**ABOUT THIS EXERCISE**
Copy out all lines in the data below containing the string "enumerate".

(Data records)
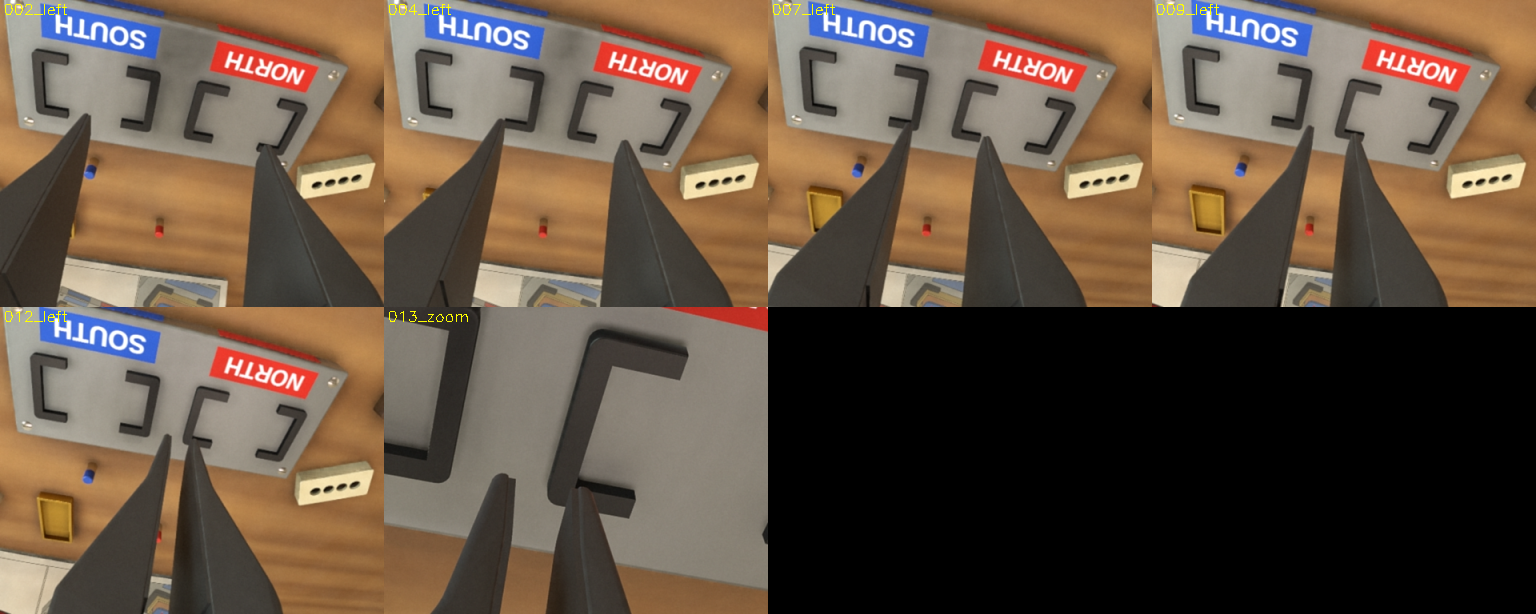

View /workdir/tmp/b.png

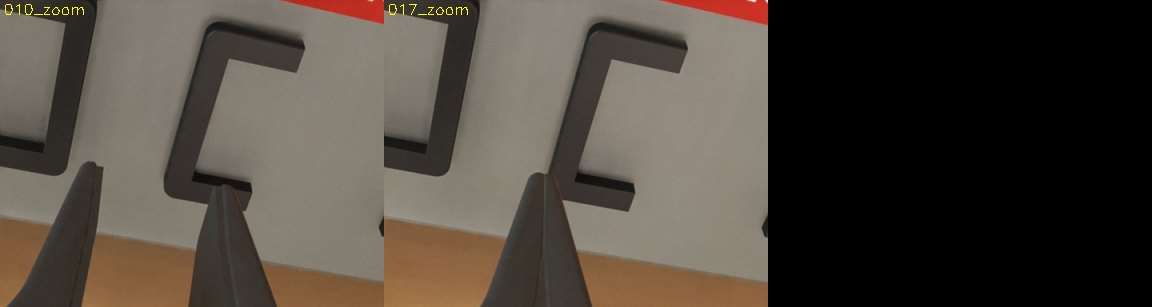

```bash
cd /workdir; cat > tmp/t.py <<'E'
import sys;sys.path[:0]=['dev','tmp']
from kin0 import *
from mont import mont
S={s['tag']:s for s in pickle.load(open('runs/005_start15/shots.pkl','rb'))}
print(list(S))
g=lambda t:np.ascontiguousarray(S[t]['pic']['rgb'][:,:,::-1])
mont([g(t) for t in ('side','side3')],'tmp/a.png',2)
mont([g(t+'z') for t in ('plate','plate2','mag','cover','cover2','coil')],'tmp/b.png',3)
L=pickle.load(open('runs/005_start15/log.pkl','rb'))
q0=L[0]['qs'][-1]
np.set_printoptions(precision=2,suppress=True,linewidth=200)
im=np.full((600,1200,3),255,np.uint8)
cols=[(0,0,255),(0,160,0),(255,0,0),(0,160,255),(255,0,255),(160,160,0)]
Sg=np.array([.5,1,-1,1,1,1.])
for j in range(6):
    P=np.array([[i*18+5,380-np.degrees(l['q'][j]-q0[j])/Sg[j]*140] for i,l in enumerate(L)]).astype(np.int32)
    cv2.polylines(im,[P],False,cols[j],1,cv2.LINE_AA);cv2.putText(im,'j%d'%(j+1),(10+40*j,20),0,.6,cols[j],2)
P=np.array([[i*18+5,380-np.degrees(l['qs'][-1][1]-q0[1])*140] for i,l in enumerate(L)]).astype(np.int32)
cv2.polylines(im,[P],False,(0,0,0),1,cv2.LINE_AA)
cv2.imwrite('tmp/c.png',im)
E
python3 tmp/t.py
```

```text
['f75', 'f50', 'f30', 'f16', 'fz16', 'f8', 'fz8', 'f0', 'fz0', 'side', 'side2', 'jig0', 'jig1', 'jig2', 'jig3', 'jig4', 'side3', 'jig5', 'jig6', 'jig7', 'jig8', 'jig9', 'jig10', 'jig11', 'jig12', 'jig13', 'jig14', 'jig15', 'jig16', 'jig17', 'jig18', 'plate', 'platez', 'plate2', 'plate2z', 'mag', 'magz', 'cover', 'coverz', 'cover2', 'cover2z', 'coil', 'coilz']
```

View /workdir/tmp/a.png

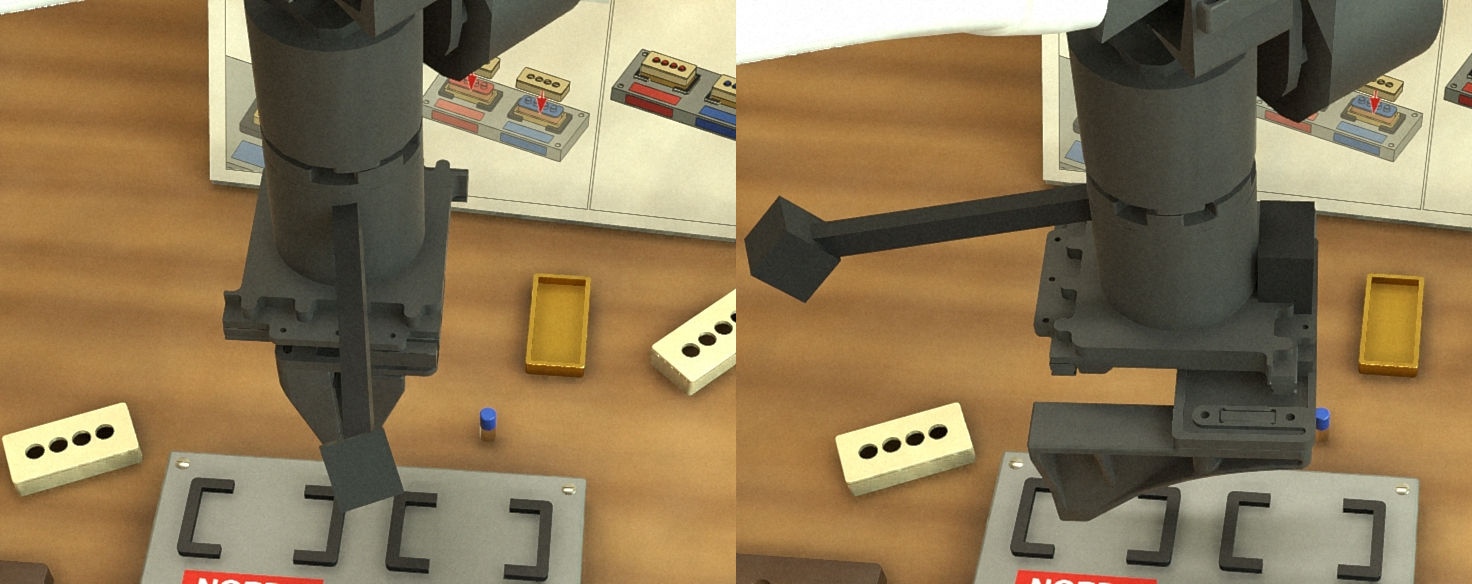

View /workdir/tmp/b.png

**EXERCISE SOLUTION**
    P=np.array([[i*18+5,380-np.degrees(l['q'][j]-q0[j])/Sg[j]*140] for i,l in enumerate(L)]).astype(np.int32)
P=np.array([[i*18+5,380-np.degrees(l['qs'][-1][1]-q0[1])*140] for i,l in enumerate(L)]).astype(np.int32)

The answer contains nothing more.